Nowadays, hundreds of millions of people use social networks to express their opinions and communicate with their friends. It is of importance to model and estimate the user influence in social networks. Since most studies perform Monte Carlo simulation to evaluate the user influence in the independent cascade model, which leads to tremendous computational costs, we introduce a duplicate forwarding model to characterize the diffusion process in social networks, and analyze the user influences below and above the diffusion threshold theoretically. After getting the user influence ranking, we propose a Spearman-like correlation coefficient to measure the correlation between two rankings, and find the analysis results from the duplicate forwarding model achieve much better accuracy than the measurements degree, betweenness, k-core and PageRank in estimating the user influence ranking in the independent cascade model.
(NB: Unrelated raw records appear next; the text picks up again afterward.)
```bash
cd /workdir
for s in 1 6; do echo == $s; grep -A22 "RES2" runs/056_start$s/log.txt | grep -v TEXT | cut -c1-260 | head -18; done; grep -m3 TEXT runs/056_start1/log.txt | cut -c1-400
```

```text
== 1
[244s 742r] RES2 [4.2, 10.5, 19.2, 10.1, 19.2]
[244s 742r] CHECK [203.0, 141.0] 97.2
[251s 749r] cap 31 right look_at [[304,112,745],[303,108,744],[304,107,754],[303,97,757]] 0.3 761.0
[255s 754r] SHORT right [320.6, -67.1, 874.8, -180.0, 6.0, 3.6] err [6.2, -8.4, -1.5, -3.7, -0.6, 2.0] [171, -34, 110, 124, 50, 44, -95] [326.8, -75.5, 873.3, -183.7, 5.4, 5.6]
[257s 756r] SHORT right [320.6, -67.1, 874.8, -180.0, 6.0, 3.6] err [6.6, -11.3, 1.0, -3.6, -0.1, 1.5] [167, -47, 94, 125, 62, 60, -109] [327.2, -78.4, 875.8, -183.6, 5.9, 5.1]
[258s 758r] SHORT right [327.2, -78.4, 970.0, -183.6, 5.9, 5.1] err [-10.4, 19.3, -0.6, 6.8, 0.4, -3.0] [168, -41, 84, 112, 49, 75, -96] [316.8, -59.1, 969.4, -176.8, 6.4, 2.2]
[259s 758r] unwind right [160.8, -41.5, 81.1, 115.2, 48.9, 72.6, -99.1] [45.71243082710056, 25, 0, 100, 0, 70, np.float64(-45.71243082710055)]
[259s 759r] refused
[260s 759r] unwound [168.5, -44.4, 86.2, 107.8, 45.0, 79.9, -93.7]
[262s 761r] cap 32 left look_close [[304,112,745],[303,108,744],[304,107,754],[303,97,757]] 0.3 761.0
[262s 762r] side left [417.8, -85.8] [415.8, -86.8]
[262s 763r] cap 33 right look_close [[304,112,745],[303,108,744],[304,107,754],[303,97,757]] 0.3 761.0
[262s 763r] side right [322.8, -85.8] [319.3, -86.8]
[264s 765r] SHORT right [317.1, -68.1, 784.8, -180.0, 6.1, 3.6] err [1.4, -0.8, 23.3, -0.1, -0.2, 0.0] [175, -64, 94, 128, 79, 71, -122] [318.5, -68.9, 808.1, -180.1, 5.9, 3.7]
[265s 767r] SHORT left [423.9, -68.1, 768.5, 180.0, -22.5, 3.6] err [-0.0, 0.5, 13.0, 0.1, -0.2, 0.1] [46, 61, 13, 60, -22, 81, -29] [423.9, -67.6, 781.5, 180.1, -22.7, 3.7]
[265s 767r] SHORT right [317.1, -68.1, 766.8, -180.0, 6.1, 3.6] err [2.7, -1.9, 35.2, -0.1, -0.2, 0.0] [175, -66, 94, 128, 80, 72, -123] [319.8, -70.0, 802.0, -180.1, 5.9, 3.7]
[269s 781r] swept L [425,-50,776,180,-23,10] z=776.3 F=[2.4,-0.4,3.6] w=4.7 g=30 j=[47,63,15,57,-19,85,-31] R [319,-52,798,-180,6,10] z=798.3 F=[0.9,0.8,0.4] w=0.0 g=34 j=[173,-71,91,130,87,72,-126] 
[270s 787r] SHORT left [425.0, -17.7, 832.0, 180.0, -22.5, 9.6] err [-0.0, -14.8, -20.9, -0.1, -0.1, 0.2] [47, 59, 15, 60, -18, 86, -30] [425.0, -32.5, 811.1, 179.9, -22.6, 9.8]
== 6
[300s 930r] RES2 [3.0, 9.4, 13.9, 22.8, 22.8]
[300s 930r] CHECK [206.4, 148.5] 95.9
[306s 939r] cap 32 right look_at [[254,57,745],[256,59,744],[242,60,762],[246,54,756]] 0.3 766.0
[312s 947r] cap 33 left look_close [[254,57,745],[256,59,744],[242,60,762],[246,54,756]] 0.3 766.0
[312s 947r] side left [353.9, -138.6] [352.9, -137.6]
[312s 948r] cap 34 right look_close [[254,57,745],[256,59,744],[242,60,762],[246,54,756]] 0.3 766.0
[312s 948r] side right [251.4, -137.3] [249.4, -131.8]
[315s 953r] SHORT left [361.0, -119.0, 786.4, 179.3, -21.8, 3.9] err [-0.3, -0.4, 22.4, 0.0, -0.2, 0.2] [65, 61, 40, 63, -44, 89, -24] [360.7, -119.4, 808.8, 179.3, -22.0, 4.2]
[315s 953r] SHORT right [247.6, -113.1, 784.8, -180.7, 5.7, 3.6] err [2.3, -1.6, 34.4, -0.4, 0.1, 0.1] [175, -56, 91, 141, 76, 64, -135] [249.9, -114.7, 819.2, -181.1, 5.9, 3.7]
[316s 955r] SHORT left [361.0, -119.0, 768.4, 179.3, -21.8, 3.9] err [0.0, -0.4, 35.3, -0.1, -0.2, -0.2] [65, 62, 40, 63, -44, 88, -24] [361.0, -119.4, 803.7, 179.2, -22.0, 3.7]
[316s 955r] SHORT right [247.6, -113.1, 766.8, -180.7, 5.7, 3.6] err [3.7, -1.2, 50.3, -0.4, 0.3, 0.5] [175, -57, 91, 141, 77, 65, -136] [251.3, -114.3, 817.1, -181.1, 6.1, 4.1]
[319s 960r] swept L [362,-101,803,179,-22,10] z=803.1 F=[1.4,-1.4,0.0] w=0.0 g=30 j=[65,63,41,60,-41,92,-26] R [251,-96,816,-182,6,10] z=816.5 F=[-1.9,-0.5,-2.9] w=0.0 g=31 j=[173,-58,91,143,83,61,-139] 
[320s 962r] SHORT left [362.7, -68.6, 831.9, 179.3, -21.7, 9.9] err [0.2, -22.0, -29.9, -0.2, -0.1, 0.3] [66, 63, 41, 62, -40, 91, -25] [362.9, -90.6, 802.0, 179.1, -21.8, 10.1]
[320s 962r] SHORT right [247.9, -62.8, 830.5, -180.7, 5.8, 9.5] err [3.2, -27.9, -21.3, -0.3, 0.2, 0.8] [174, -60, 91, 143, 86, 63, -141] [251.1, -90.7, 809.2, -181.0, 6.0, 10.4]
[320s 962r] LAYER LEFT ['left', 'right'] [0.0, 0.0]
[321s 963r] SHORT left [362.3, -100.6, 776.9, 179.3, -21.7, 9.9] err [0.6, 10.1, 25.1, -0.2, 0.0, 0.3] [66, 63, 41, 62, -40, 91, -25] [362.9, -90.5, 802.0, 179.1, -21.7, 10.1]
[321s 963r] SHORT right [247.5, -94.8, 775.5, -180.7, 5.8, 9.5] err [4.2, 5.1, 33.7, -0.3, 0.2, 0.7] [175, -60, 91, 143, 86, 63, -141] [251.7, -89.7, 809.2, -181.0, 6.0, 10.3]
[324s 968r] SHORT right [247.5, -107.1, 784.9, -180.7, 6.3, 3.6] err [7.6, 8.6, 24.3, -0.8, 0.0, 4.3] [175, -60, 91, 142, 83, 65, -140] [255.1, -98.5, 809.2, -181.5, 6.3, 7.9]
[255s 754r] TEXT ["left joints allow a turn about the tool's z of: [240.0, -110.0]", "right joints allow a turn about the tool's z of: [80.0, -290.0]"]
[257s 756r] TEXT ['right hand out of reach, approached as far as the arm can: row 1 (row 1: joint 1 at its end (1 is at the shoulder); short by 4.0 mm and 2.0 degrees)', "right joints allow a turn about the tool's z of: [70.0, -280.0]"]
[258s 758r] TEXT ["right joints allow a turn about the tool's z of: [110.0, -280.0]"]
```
This approach can provide insights in modeling and estimating the influences of social network users, and can be easily extended to estimate the influence ranking for different seed sets in the problem of influence maximization.

Suggested Citation

  • Li, Pei & Liu, Ke & Li, Keqin & Liu, Jianxun & Zhou, Dong, 2021. "Estimating user influence ranking in independent cascade model," Physica A: Statistical Mechanics and its Applications, Elsevier, vol. 565(C).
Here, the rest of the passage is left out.